Не то чтобы я поступил как порядочный человек, который, бывает, сделает предложение, а потом и пошел бы на попятную, да неловко, неблагородно — нет, я не ее обмануть не мог, а как будто себя. То есть обязательство у меня было не перед нею, а перед самим собою и даже более того — перед своею же любовью. Мог бы я отказаться от нее, будучи не вполне убежден, что делаю шаг верный, на всю жизнь связывая себя? Мог бы, тем больше, что и она сама меня предостерегала и, вместо бурного согласия сойтись навсегда, предложила подумать, истинно ли я готов, не пожалею ли… «А уж если вы точно решили (помню я ее слова, будто сейчас слышу), то знайте, что я такой человек, который от вас потребует вас всего, без остатка и поблажек». Тут бы мне и опомниться, и испугаться, поскольку, невзирая на молодость, уже знал свою натуру и, прежде прочего, свое женолюбие и склонность к увлечениям. Я же, напротив, еще тверже повторил предложение и принялся настаивать, будто повернуть дело вспять означало бы перечеркнуть не только этот предполагающийся гражданский брак, но всю мою жизнь.

Не знаю, понятно ли тут все написано, да неважно. Читать этого не предстоит никому, даже и мне самому. Спалю, как заполню, и эту тетрадку в плите на кухне, как спалил уже одиннадцать заполненных, и сгорит она, как сгорит наступающий год, как сгорели все годы моей жизни. Останется одна зола, которую выгребет кухарка и рассыплет по заднему двору, где куры ходят. И от жизни моей останется прах, и восстанет ли, соберется ли он на Суд?.. Господи Иисусе Христе, Сыне Божий, помилуй мя, грешнаго.

Терзал я ее своими изменами и перед нею, без сомнений, виноват. Да только лукаво подсказываю себе: а разве она так уж вовсе не виновата?
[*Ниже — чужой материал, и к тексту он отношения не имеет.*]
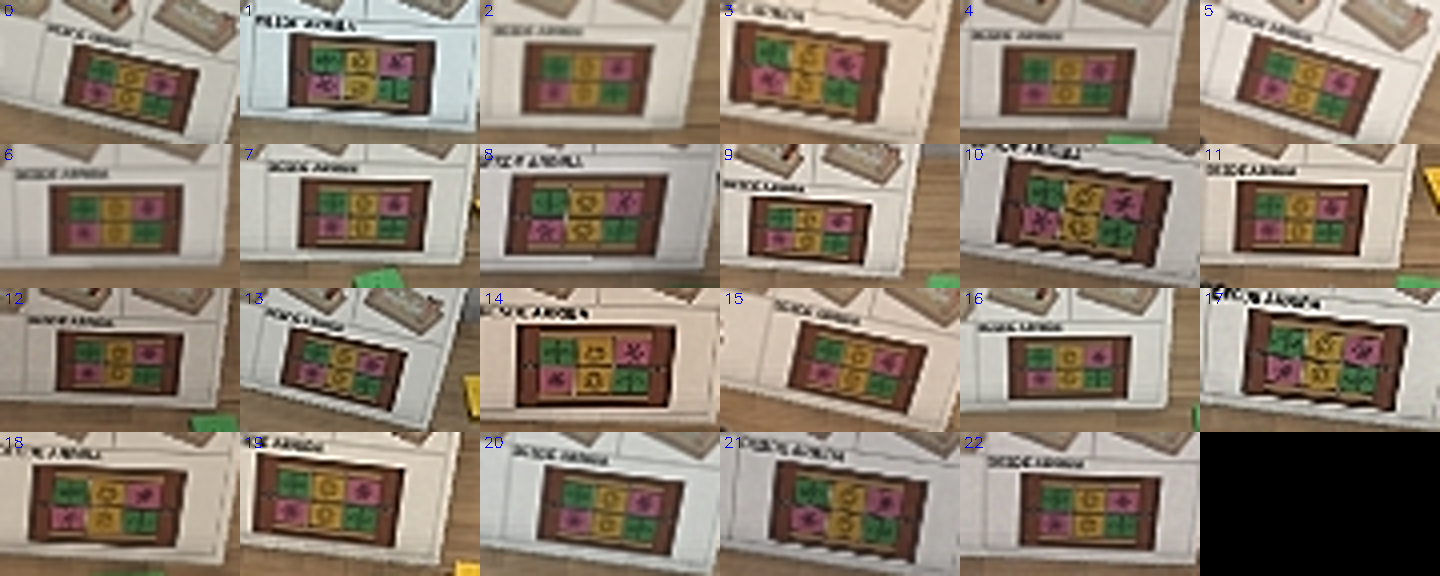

Разве хотя бы малые силы потратила она, чтобы привязать меня к себе теми проявлениями любви, которые только и нужны были мне, всею той любовной суетою, которой я искал в других женщинах и находил… Она же была сурова в любви, как в послушании, а мне такая суровая, строгая любовь не годится. Иногда вовсе глупая мысль приходит: а не может ли быть, что все дело в ее дворянском и моем мещанском, только два поколения от податных, происхождении? Или, может, просто недобрый она человек, а я просто слабодушный? Может, и так, да уж какая теперь разница. Живем врозь, даром что крыша одна.

Справедливости ради следует признать, что ее жизнь в Малаховке тосклива, словно в ссылке. Храм, да еще прогулка до станции в компании горничной и собачек, да еще визиты к двум-трем подругам, женам чиновников, живущих, как и мы, постоянно на даче… И так уж годы. Что, кроме обиды на судьбу и меня, такую судьбу ей давшего, может быть в ее сердце? Она еще более одинока, чем я.

А не в том ли вся причина, что не венчаны? Страсти давно нет, а Божьих уз и не было…

Что ж связывает нас? Письма от сына, дом этот и две ее китайские собачки, в которых она души не чает, да и я, признаться, очень к ним привязан, видно, взамен настоящей семьи. Сейчас они в спальне с нею, спят на ковре вповалку, а утром придут и ко мне, будто бы поздороваться, вползут в кабинет животами по полу… Отчего у них всегда грустные глаза?